Характеризуя иммуногистохимические маркеры, применяемые для верификации ГЦК, необходимо добавить, что эффективность такой диагностики повышается при использовании несколько антител. Как мы уже указывали, чувствительность и специфичность глутаминсинтетазы при диагностике высоко дифференцированной ГЦК составляет 59 % и 86 % соответственно, глипикана-3 – 69 % и 91 %, белка теплового шока 70–78 % и 95 % соответственно.

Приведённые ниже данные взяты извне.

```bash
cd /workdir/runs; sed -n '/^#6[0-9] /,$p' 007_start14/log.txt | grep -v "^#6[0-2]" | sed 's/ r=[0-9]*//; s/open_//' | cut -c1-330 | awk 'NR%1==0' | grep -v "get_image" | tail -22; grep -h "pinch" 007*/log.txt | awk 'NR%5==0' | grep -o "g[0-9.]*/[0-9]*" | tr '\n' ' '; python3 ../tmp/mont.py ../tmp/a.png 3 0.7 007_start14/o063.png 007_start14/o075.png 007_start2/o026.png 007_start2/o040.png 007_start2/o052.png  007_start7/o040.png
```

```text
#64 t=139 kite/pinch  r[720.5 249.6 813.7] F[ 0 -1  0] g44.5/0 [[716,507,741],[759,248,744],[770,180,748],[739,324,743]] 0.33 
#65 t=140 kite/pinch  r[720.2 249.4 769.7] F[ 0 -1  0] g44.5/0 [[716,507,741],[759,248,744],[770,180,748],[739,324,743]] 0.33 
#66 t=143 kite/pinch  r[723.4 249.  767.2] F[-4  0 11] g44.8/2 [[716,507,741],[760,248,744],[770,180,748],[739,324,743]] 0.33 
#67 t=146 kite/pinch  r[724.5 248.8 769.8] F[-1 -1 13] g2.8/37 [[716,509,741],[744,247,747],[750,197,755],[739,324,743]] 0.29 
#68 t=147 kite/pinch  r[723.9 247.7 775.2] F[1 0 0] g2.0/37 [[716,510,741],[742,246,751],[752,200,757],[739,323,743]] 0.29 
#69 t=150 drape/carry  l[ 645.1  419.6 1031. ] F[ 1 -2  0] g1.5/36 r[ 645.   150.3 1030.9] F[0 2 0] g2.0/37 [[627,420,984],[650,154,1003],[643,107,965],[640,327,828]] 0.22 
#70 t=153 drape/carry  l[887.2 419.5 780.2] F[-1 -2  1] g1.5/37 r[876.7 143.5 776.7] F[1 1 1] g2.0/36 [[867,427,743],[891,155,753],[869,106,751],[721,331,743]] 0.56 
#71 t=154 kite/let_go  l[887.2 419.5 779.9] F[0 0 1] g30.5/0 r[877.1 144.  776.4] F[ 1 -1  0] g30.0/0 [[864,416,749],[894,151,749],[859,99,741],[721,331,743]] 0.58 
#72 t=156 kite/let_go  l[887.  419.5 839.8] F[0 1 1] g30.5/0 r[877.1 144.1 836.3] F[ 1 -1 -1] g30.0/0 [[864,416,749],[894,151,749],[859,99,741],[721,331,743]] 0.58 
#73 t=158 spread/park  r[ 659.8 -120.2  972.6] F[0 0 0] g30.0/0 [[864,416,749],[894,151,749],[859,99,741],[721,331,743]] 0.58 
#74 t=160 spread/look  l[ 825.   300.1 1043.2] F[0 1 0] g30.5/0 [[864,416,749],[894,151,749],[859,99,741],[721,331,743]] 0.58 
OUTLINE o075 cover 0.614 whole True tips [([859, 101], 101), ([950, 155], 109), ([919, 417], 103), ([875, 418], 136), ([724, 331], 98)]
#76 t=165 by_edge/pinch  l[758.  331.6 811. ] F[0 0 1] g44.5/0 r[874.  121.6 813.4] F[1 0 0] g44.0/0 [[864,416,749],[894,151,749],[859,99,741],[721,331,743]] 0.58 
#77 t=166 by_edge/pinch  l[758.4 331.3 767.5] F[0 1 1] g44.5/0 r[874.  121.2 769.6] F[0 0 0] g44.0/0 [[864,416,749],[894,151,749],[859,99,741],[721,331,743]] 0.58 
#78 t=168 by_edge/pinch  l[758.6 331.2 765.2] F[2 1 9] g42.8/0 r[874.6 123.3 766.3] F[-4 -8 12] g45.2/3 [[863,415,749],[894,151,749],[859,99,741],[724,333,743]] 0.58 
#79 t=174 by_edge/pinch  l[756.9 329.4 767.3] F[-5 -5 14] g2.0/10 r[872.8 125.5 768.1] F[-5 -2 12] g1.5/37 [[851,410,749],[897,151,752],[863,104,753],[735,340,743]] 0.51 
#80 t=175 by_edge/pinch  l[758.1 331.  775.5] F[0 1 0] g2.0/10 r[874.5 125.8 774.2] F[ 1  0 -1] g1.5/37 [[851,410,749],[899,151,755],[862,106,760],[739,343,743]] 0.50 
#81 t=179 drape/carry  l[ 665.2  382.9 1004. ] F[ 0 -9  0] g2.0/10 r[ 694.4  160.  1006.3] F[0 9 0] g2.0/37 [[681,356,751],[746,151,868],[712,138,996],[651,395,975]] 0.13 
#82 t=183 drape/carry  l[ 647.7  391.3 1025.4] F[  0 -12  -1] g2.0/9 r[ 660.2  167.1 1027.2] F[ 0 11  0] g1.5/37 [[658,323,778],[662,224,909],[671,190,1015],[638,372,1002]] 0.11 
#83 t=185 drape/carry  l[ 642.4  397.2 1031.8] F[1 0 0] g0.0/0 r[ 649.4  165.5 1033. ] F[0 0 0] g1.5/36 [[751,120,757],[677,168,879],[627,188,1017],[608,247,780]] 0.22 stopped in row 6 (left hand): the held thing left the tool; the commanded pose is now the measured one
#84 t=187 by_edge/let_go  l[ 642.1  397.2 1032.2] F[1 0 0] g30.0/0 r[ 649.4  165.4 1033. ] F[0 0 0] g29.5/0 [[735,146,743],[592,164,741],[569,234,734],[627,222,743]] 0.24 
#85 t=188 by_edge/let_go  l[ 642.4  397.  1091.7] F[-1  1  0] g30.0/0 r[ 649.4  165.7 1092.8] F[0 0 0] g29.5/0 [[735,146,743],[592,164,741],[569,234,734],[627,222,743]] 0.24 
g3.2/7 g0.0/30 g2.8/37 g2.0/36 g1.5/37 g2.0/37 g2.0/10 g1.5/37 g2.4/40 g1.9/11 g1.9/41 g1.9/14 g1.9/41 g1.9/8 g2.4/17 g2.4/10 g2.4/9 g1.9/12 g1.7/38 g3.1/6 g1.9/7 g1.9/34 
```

Использование же двух из трех этих антител повышало чувствительность до 72 % и специфичность до 100 %. Наиболее эффективным, по мнению [13], является применение белка теплового шока 70 и глипикана-3.

Таким образом, иммуногистохимическое исследование закономерно считается эффективным методом патогистологического исследования, позволяющим проводить объективную диагностику гепатоцеллюлярной карциномы, дифференциальную ее диагностику с опухолеподобными изменениями и метастазами других новообразований, а также определять прогноз заболевания.